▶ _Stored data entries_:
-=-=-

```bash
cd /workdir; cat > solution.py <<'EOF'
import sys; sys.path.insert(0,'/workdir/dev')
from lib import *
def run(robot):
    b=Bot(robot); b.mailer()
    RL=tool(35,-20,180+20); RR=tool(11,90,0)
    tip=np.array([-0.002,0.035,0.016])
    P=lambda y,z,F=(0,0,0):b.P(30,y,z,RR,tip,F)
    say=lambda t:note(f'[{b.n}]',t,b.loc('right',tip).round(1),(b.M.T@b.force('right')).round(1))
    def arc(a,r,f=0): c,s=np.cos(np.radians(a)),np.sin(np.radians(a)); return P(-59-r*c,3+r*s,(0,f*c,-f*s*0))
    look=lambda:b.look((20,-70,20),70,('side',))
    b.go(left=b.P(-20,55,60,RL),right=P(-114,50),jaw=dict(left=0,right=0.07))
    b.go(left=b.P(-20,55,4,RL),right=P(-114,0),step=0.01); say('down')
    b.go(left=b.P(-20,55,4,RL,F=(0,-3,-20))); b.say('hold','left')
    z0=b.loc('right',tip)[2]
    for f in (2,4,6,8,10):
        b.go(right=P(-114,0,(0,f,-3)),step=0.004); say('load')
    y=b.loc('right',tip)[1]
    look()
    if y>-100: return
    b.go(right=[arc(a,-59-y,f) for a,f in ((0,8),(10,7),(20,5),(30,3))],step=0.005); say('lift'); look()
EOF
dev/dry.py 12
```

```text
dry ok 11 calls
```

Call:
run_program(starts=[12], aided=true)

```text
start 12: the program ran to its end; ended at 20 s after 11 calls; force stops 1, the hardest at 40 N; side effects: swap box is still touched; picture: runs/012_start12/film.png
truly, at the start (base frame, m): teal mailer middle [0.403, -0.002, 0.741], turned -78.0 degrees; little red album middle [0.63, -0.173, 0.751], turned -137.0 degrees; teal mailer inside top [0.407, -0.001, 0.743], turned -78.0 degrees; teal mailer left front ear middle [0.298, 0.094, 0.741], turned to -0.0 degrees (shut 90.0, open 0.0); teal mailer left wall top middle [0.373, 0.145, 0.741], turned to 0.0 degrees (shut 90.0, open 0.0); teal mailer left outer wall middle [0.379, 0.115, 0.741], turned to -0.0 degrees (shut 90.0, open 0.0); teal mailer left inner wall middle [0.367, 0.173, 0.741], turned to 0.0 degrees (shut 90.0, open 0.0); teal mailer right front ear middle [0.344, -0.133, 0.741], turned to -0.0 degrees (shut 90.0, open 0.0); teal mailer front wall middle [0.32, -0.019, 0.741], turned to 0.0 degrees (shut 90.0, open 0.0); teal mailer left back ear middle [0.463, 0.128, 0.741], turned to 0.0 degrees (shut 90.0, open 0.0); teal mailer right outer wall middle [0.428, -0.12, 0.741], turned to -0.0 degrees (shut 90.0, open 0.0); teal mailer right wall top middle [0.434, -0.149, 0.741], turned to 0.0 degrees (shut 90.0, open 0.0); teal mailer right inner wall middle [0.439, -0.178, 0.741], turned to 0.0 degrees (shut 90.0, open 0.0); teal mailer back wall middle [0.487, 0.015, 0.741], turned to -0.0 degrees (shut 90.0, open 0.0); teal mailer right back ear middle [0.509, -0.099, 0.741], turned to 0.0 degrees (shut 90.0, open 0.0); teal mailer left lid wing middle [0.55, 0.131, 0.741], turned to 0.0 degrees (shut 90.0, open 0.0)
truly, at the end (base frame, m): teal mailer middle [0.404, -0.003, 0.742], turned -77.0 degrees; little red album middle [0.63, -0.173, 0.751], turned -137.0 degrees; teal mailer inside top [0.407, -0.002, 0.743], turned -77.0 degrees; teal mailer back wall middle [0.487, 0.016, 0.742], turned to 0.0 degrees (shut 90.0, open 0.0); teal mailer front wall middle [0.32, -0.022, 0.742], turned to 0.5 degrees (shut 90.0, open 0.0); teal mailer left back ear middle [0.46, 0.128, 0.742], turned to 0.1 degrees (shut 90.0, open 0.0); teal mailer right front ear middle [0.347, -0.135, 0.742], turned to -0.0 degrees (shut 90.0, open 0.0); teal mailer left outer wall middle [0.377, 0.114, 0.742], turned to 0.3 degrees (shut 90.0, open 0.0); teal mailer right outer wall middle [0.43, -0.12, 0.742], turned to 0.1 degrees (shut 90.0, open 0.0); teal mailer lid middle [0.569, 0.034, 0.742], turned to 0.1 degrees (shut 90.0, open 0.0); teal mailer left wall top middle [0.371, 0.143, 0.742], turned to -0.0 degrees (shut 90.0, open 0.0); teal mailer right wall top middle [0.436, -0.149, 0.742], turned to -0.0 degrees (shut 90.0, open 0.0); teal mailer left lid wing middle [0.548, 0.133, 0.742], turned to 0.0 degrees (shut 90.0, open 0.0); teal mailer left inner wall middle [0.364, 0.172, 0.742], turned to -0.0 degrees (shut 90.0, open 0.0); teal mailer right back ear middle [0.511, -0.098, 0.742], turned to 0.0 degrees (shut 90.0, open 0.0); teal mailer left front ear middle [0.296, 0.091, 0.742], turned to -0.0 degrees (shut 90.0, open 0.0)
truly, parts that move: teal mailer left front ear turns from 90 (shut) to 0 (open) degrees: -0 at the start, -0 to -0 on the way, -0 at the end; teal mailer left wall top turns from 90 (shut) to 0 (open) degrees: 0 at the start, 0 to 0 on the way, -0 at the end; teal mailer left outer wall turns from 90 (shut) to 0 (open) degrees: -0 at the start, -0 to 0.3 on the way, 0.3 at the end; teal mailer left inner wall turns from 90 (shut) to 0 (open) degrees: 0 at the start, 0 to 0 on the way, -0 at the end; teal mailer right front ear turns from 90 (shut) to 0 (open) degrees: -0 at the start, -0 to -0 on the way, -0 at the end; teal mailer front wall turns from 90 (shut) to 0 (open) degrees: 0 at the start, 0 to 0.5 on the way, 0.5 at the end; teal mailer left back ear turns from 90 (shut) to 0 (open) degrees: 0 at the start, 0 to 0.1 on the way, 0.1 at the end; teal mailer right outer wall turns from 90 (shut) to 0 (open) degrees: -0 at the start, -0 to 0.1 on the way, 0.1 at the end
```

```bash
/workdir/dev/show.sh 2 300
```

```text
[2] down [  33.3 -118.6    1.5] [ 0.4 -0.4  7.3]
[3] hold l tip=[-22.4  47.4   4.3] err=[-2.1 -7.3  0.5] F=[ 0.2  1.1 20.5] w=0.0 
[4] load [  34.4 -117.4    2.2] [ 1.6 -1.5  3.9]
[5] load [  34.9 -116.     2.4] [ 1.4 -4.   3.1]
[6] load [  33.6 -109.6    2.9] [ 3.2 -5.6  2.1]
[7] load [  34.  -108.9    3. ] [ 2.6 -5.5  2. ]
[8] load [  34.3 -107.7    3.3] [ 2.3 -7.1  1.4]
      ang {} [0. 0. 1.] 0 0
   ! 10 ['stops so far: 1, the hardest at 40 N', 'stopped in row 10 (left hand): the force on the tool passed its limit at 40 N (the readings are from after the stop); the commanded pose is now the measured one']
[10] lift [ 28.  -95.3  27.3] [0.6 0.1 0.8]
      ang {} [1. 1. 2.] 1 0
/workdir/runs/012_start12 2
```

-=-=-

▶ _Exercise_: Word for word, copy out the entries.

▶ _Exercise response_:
```bash
cd /workdir; cat > solution.py <<'EOF'
import sys; sys.path.insert(0,'/workdir/dev')
from lib import *
def run(robot):
    b=Bot(robot); b.mailer()
    RL=tool(35,-20,180+20); RR=tool(11,90,0)
    tip=np.array([-0.002,0.035,0.016])
    P=lambda y,z,F=(0,0,0):b.P(30,y,z,RR,tip,F)
    say=lambda t:note(f'[{b.n}]',t,b.loc('right',tip).round(1),(b.M.T@b.force('right')).round(1))
    def arc(a,r,f=0): c,s=np.cos(np.radians(a)),np.sin(np.radians(a)); return P(-59-r*c,3+r*s,(0,f*c,-f*s*0))
    look=lambda:b.look((20,-70,20),70,('side',))
    b.go(left=b.P(-20,55,60,RL),right=P(-114,50),jaw=dict(left=0,right=0.07))
    b.go(left=b.P(-20,55,4,RL),right=P(-114,0),step=0.01); say('down')
    b.go(left=b.P(-20,55,4,RL,F=(0,-3,-20))); b.say('hold','left')
    z0=b.loc('right',tip)[2]
    for f in (2,4,6,8,10):
        b.go(right=P(-114,0,(0,f,-3)),step=0.004); say('load')
    y=b.loc('right',tip)[1]
    look()
    if y>-100: return
    b.go(right=[arc(a,-59-y,f) for a,f in ((0,8),(10,7),(20,5),(30,3))],step=0.005); say('lift'); look()
EOF
dev/dry.py 12
```

```text
dry ok 11 calls
```

Call:
run_program(starts=[12], aided=true)

```text
start 12: the program ran to its end; ended at 20 s after 11 calls; force stops 1, the hardest at 40 N; side effects: swap box is still touched; picture: runs/012_start12/film.png
truly, at the start (base frame, m): teal mailer middle [0.403, -0.002, 0.741], turned -78.0 degrees; little red album middle [0.63, -0.173, 0.751], turned -137.0 degrees; teal mailer inside top [0.407, -0.001, 0.743], turned -78.0 degrees; teal mailer left front ear middle [0.298, 0.094, 0.741], turned to -0.0 degrees (shut 90.0, open 0.0); teal mailer left wall top middle [0.373, 0.145, 0.741], turned to 0.0 degrees (shut 90.0, open 0.0); teal mailer left outer wall middle [0.379, 0.115, 0.741], turned to -0.0 degrees (shut 90.0, open 0.0); teal mailer left inner wall middle [0.367, 0.173, 0.741], turned to 0.0 degrees (shut 90.0, open 0.0); teal mailer right front ear middle [0.344, -0.133, 0.741], turned to -0.0 degrees (shut 90.0, open 0.0); teal mailer front wall middle [0.32, -0.019, 0.741], turned to 0.0 degrees (shut 90.0, open 0.0); teal mailer left back ear middle [0.463, 0.128, 0.741], turned to 0.0 degrees (shut 90.0, open 0.0); teal mailer right outer wall middle [0.428, -0.12, 0.741], turned to -0.0 degrees (shut 90.0, open 0.0); teal mailer right wall top middle [0.434, -0.149, 0.741], turned to 0.0 degrees (shut 90.0, open 0.0); teal mailer right inner wall middle [0.439, -0.178, 0.741], turned to 0.0 degrees (shut 90.0, open 0.0); teal mailer back wall middle [0.487, 0.015, 0.741], turned to -0.0 degrees (shut 90.0, open 0.0); teal mailer right back ear middle [0.509, -0.099, 0.741], turned to 0.0 degrees (shut 90.0, open 0.0); teal mailer left lid wing middle [0.55, 0.131, 0.741], turned to 0.0 degrees (shut 90.0, open 0.0)
truly, at the end (base frame, m): teal mailer middle [0.404, -0.003, 0.742], turned -77.0 degrees; little red album middle [0.63, -0.173, 0.751], turned -137.0 degrees; teal mailer inside top [0.407, -0.002, 0.743], turned -77.0 degrees; teal mailer back wall middle [0.487, 0.016, 0.742], turned to 0.0 degrees (shut 90.0, open 0.0); teal mailer front wall middle [0.32, -0.022, 0.742], turned to 0.5 degrees (shut 90.0, open 0.0); teal mailer left back ear middle [0.46, 0.128, 0.742], turned to 0.1 degrees (shut 90.0, open 0.0); teal mailer right front ear middle [0.347, -0.135, 0.742], turned to -0.0 degrees (shut 90.0, open 0.0); teal mailer left outer wall middle [0.377, 0.114, 0.742], turned to 0.3 degrees (shut 90.0, open 0.0); teal mailer right outer wall middle [0.43, -0.12, 0.742], turned to 0.1 degrees (shut 90.0, open 0.0); teal mailer lid middle [0.569, 0.034, 0.742], turned to 0.1 degrees (shut 90.0, open 0.0); teal mailer left wall top middle [0.371, 0.143, 0.742], turned to -0.0 degrees (shut 90.0, open 0.0); teal mailer right wall top middle [0.436, -0.149, 0.742], turned to -0.0 degrees (shut 90.0, open 0.0); teal mailer left lid wing middle [0.548, 0.133, 0.742], turned to 0.0 degrees (shut 90.0, open 0.0); teal mailer left inner wall middle [0.364, 0.172, 0.742], turned to -0.0 degrees (shut 90.0, open 0.0); teal mailer right back ear middle [0.511, -0.098, 0.742], turned to 0.0 degrees (shut 90.0, open 0.0); teal mailer left front ear middle [0.296, 0.091, 0.742], turned to -0.0 degrees (shut 90.0, open 0.0)
truly, parts that move: teal mailer left front ear turns from 90 (shut) to 0 (open) degrees: -0 at the start, -0 to -0 on the way, -0 at the end; teal mailer left wall top turns from 90 (shut) to 0 (open) degrees: 0 at the start, 0 to 0 on the way, -0 at the end; teal mailer left outer wall turns from 90 (shut) to 0 (open) degrees: -0 at the start, -0 to 0.3 on the way, 0.3 at the end; teal mailer left inner wall turns from 90 (shut) to 0 (open) degrees: 0 at the start, 0 to 0 on the way, -0 at the end; teal mailer right front ear turns from 90 (shut) to 0 (open) degrees: -0 at the start, -0 to -0 on the way, -0 at the end; teal mailer front wall turns from 90 (shut) to 0 (open) degrees: 0 at the start, 0 to 0.5 on the way, 0.5 at the end; teal mailer left back ear turns from 90 (shut) to 0 (open) degrees: 0 at the start, 0 to 0.1 on the way, 0.1 at the end; teal mailer right outer wall turns from 90 (shut) to 0 (open) degrees: -0 at the start, -0 to 0.1 on the way, 0.1 at the end
```

```bash
/workdir/dev/show.sh 2 300
```

```text
[2] down [  33.3 -118.6    1.5] [ 0.4 -0.4  7.3]
[3] hold l tip=[-22.4  47.4   4.3] err=[-2.1 -7.3  0.5] F=[ 0.2  1.1 20.5] w=0.0 
[4] load [  34.4 -117.4    2.2] [ 1.6 -1.5  3.9]
[5] load [  34.9 -116.     2.4] [ 1.4 -4.   3.1]
[6] load [  33.6 -109.6    2.9] [ 3.2 -5.6  2.1]
[7] load [  34.  -108.9    3. ] [ 2.6 -5.5  2. ]
[8] load [  34.3 -107.7    3.3] [ 2.3 -7.1  1.4]
      ang {} [0. 0. 1.] 0 0
   ! 10 ['stops so far: 1, the hardest at 40 N', 'stopped in row 10 (left hand): the force on the tool passed its limit at 40 N (the readings are from after the stop); the commanded pose is now the measured one']
[10] lift [ 28.  -95.3  27.3] [0.6 0.1 0.8]
      ang {} [1. 1. 2.] 1 0
/workdir/runs/012_start12 2
```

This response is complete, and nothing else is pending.